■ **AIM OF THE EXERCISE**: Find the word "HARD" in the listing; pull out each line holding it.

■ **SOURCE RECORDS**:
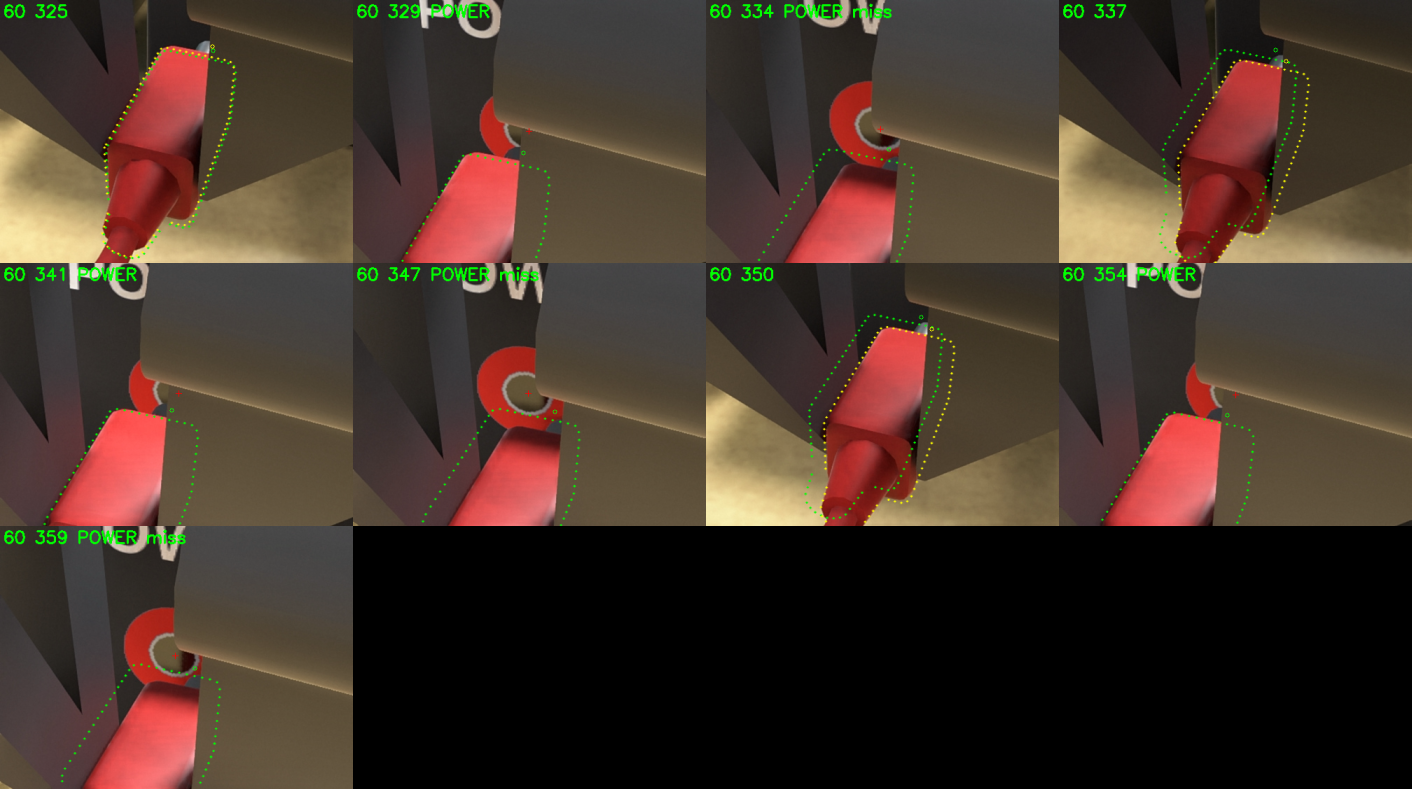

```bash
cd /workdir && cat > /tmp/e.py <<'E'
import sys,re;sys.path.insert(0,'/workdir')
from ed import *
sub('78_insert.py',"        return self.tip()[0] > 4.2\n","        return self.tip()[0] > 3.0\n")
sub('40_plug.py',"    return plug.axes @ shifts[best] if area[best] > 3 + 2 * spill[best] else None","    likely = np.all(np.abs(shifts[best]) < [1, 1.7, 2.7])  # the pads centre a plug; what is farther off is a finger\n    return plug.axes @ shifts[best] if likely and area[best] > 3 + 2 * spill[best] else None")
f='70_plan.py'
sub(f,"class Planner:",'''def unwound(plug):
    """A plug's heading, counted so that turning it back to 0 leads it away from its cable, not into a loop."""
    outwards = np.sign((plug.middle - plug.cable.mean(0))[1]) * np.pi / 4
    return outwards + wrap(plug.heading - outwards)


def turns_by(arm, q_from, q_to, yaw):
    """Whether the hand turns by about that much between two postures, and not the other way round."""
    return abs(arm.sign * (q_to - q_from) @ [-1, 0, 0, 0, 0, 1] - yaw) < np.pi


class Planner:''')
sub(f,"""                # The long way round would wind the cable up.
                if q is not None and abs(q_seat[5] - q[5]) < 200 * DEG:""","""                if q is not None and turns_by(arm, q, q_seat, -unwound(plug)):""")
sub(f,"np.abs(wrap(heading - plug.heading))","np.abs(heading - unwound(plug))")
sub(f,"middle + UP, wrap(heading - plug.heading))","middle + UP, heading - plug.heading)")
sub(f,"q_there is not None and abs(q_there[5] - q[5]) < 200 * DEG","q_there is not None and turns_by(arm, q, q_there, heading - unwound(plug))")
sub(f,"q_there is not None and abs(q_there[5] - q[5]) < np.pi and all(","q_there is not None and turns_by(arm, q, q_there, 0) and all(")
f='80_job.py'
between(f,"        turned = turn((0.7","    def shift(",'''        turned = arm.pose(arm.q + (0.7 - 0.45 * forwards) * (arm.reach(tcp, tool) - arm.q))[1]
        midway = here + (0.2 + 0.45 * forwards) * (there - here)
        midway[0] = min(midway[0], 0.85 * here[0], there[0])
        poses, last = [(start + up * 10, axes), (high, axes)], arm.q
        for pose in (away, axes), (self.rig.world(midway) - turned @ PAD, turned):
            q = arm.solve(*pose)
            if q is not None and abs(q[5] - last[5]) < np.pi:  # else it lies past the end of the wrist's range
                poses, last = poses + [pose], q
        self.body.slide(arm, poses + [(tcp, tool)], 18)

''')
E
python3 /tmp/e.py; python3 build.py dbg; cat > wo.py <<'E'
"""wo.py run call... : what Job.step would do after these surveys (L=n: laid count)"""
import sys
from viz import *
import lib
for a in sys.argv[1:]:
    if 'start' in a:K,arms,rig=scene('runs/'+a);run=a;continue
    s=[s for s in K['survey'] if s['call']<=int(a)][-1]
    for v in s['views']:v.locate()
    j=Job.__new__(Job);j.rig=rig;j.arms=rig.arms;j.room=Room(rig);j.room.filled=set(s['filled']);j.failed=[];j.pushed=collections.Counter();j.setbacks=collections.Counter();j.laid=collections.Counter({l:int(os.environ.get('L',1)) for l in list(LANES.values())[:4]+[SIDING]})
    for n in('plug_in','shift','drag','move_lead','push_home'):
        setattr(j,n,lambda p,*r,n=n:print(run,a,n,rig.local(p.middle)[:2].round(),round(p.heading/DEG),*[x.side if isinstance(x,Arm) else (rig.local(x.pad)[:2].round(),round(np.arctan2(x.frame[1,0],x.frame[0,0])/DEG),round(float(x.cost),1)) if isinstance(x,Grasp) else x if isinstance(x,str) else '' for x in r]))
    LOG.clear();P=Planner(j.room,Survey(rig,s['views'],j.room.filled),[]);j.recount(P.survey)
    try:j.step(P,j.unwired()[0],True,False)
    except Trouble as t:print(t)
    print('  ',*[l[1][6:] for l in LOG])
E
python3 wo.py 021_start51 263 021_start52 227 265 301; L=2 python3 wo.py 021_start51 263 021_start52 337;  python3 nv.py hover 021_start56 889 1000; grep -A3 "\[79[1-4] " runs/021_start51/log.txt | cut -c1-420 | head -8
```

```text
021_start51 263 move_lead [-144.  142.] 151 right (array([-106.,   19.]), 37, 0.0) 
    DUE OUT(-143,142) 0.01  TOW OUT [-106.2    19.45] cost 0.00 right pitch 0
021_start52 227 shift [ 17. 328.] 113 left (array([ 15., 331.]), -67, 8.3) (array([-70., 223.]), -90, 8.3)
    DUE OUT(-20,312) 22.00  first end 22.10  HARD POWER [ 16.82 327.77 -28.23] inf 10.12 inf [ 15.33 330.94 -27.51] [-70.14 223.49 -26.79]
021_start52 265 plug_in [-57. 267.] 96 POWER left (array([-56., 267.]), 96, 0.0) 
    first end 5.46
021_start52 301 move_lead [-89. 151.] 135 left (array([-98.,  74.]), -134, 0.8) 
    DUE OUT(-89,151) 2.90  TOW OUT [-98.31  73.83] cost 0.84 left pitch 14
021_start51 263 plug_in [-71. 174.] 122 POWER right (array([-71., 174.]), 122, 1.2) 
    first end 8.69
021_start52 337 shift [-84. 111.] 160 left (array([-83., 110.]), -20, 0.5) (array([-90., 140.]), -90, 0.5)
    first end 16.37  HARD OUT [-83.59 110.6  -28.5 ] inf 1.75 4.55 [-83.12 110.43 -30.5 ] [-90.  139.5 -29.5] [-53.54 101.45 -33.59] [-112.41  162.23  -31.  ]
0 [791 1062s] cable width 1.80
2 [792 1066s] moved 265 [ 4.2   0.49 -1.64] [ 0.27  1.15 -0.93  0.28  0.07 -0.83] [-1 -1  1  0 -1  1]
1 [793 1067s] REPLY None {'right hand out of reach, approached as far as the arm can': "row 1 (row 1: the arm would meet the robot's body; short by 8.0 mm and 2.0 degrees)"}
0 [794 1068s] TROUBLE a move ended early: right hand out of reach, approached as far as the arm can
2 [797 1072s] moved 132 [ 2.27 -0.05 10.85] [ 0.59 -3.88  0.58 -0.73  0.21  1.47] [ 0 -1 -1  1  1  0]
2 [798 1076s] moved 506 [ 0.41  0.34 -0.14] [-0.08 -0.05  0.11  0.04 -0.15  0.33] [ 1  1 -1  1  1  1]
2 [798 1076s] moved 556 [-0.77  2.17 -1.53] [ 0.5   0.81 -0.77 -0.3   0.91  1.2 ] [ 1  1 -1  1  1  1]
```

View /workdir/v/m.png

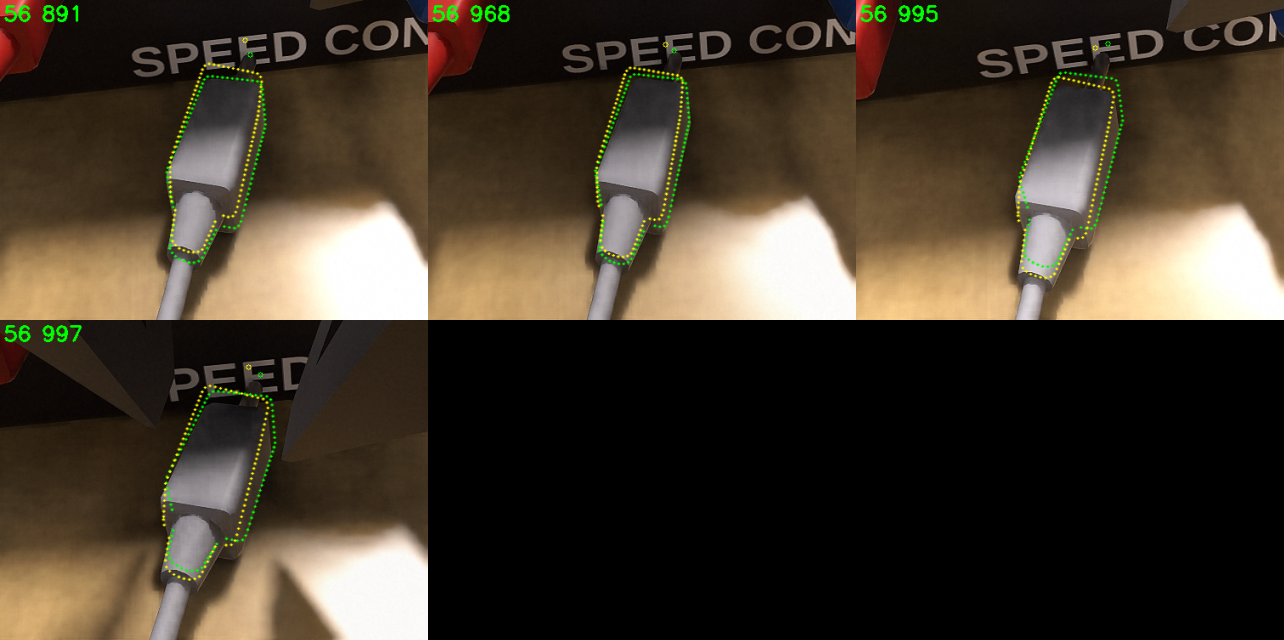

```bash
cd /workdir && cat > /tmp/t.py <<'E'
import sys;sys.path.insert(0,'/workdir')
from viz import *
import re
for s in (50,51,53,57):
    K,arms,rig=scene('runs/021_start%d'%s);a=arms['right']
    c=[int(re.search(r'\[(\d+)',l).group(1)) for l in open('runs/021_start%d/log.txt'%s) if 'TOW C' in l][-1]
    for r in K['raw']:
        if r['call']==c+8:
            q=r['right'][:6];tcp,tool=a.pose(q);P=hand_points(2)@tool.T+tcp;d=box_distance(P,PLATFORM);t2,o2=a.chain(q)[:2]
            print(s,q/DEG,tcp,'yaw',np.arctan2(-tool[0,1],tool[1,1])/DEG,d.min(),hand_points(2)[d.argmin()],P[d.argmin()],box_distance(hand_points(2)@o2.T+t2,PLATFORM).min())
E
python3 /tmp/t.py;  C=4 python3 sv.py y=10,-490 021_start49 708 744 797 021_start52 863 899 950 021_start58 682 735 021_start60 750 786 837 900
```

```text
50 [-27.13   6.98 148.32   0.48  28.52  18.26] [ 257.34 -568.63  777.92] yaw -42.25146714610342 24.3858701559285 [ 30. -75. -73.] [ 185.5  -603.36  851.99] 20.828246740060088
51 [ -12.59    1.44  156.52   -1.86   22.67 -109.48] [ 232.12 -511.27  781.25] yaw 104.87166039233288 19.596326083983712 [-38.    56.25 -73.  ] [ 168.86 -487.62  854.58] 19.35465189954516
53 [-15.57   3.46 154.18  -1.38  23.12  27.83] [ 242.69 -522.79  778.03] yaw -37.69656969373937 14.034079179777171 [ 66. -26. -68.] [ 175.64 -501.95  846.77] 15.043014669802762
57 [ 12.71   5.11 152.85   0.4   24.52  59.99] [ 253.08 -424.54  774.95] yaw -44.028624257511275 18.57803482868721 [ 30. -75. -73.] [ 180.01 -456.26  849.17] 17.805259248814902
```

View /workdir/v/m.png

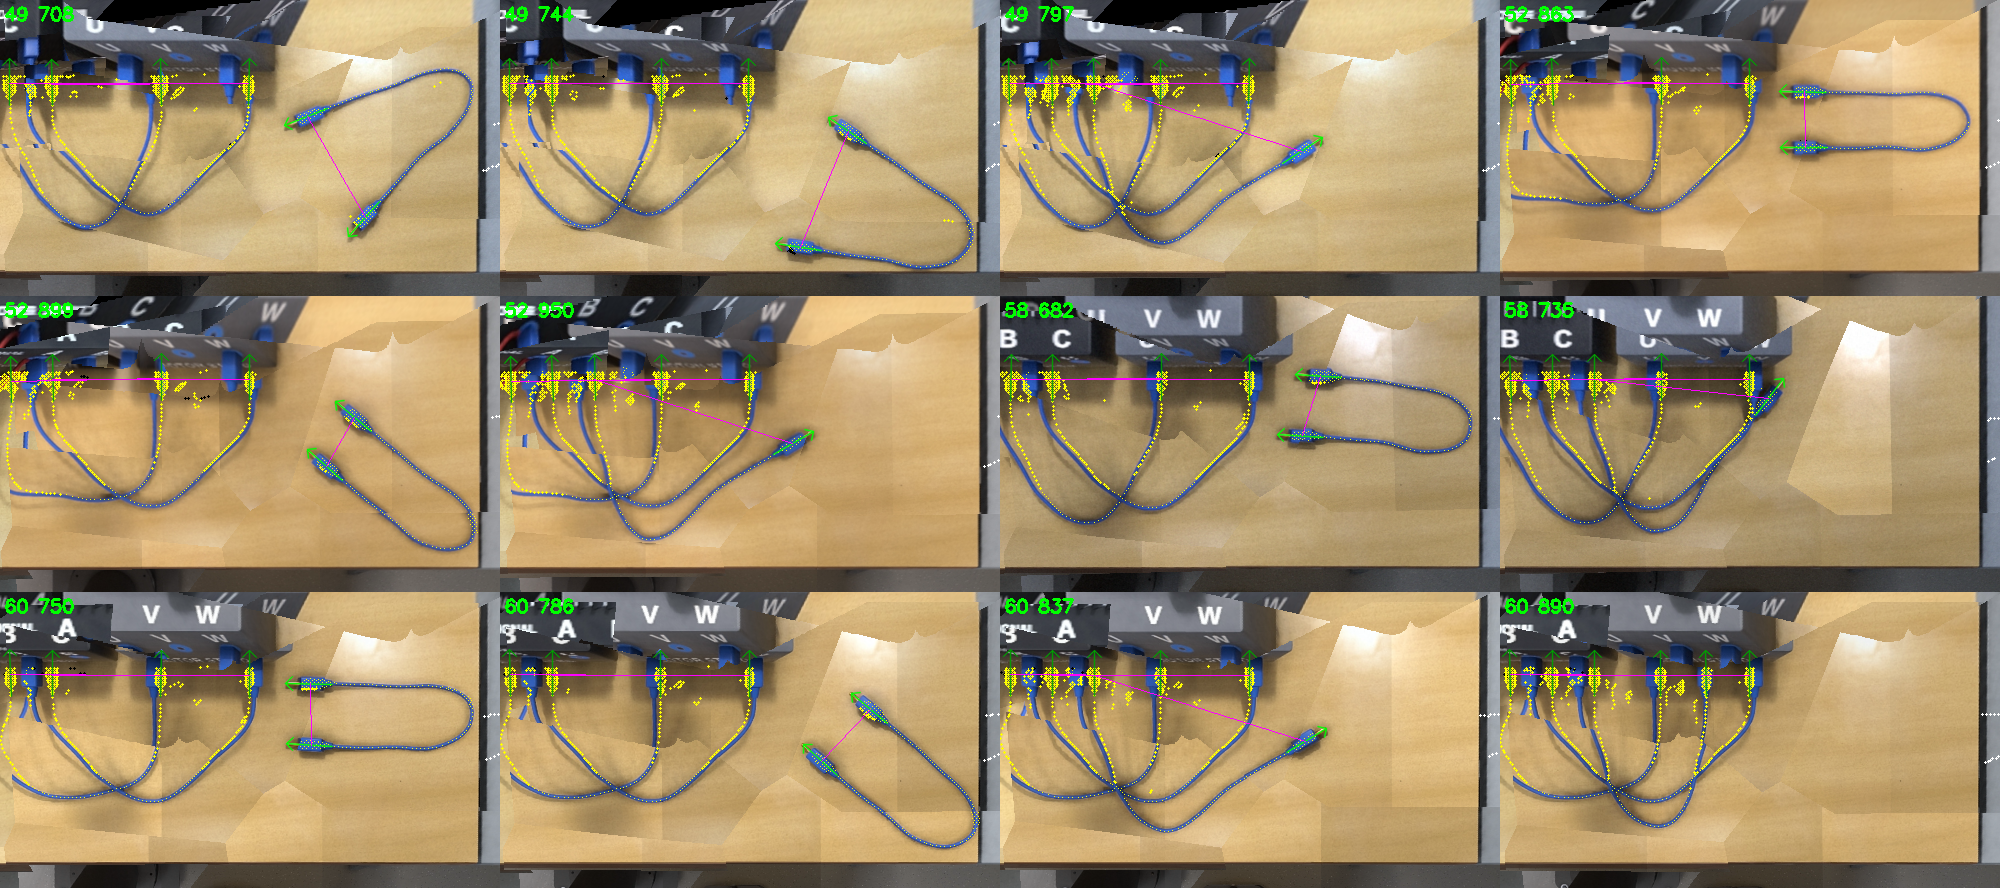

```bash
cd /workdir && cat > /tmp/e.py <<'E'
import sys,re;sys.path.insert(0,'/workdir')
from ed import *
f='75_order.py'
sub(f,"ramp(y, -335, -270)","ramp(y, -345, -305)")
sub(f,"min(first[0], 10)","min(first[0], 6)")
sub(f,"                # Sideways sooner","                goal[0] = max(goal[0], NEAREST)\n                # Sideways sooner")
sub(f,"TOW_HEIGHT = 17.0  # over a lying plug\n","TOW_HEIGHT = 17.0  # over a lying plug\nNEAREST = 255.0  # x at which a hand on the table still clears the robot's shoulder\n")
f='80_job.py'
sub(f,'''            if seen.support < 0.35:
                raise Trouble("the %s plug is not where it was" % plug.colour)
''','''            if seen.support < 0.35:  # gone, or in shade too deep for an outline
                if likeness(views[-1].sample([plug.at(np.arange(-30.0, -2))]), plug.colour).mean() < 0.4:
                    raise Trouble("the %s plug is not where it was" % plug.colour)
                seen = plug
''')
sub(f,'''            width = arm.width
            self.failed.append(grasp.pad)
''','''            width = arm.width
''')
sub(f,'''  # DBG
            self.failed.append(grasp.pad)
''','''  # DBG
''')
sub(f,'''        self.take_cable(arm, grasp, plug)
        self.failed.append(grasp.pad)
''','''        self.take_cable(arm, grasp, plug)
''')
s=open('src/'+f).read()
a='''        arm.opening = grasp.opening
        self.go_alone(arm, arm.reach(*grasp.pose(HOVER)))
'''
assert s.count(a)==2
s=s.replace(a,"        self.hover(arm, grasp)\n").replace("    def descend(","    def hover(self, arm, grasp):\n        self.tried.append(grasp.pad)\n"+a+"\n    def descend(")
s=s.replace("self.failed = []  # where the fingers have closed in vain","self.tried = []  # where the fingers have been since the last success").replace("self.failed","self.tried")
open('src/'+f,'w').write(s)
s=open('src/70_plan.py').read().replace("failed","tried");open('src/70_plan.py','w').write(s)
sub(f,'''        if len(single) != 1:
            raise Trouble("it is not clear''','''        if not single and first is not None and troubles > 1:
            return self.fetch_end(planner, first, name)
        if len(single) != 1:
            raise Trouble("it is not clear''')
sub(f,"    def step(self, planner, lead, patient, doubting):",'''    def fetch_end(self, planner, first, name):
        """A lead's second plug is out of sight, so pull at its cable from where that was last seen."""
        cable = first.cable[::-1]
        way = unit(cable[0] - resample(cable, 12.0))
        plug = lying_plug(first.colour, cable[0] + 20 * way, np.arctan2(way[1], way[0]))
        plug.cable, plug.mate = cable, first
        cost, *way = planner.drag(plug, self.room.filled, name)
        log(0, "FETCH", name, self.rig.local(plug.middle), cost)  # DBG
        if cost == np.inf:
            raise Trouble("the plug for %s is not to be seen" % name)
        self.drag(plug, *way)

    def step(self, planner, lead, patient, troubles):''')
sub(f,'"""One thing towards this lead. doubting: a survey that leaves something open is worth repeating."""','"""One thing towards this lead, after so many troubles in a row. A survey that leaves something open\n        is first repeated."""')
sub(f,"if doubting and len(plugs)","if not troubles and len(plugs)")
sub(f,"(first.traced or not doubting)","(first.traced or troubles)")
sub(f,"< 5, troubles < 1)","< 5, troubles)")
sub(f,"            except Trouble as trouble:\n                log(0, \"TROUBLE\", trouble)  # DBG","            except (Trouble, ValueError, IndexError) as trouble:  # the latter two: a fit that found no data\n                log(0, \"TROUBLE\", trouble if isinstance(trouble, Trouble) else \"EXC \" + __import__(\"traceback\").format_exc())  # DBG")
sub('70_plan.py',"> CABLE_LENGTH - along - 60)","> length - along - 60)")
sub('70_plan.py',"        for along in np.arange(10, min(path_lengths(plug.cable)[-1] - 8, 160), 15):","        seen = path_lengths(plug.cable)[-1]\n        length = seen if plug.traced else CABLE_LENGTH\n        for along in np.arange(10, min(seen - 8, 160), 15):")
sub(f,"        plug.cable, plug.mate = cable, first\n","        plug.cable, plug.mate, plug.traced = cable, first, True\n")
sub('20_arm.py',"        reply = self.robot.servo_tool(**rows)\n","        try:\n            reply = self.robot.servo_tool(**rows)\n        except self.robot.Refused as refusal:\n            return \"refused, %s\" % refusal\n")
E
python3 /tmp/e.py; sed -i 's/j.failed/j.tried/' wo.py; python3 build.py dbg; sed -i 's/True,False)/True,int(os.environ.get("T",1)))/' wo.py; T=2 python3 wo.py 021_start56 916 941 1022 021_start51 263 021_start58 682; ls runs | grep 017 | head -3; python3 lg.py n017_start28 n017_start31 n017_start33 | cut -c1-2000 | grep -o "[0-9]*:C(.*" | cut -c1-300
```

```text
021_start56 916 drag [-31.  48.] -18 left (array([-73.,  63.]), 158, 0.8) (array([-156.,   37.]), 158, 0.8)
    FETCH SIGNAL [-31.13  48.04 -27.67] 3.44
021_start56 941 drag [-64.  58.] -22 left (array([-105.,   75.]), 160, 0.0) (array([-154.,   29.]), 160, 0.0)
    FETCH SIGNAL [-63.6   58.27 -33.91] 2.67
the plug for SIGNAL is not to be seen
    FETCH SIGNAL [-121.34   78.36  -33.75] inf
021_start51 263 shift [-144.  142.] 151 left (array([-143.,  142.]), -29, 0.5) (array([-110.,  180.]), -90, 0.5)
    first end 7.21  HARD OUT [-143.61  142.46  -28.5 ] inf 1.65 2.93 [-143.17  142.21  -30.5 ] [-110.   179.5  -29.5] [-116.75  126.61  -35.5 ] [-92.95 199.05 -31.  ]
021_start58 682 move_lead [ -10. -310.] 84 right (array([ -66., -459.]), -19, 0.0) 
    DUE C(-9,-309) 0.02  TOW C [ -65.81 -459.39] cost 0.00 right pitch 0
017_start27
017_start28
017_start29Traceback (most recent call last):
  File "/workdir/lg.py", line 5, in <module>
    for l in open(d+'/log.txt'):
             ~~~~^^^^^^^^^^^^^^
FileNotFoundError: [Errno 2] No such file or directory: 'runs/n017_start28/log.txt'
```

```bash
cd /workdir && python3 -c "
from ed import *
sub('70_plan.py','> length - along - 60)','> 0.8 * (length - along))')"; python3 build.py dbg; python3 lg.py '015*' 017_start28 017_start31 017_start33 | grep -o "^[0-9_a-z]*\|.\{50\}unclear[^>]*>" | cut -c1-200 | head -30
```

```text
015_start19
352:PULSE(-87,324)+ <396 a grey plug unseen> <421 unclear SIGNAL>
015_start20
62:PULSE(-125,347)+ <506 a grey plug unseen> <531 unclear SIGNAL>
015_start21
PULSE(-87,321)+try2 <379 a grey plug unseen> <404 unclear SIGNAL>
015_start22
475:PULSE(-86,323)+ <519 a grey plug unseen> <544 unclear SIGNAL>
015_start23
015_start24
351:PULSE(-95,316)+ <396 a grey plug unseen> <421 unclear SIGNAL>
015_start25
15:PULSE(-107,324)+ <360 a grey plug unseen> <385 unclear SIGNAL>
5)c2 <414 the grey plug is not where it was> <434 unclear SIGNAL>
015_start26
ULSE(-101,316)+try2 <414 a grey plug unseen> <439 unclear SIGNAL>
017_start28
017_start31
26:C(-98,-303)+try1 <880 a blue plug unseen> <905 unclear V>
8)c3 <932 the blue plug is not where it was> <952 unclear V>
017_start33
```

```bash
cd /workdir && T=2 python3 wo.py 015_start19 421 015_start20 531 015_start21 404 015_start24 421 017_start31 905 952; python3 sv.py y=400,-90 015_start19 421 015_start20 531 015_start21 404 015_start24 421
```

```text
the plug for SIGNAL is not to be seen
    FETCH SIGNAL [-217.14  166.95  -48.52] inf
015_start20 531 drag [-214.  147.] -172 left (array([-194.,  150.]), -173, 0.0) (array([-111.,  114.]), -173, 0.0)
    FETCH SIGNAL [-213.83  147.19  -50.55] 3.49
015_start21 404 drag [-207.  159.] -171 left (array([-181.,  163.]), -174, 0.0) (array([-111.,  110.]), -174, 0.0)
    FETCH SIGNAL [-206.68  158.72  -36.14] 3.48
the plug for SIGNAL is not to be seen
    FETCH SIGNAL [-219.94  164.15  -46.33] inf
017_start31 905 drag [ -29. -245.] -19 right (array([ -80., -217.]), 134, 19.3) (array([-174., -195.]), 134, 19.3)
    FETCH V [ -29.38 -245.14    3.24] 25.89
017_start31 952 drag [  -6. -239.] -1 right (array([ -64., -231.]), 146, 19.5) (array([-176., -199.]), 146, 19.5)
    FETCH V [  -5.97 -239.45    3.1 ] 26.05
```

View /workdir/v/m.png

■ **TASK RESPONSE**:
    DUE OUT(-20,312) 22.00  first end 22.10  HARD POWER [ 16.82 327.77 -28.23] inf 10.12 inf [ 15.33 330.94 -27.51] [-70.14 223.49 -26.79]
    first end 16.37  HARD OUT [-83.59 110.6  -28.5 ] inf 1.75 4.55 [-83.12 110.43 -30.5 ] [-90.  139.5 -29.5] [-53.54 101.45 -33.59] [-112.41  162.23  -31.  ]
    first end 7.21  HARD OUT [-143.61  142.46  -28.5 ] inf 1.65 2.93 [-143.17  142.21  -30.5 ] [-110.   179.5  -29.5] [-116.75  126.61  -35.5 ] [-92.95 199.05 -31.  ]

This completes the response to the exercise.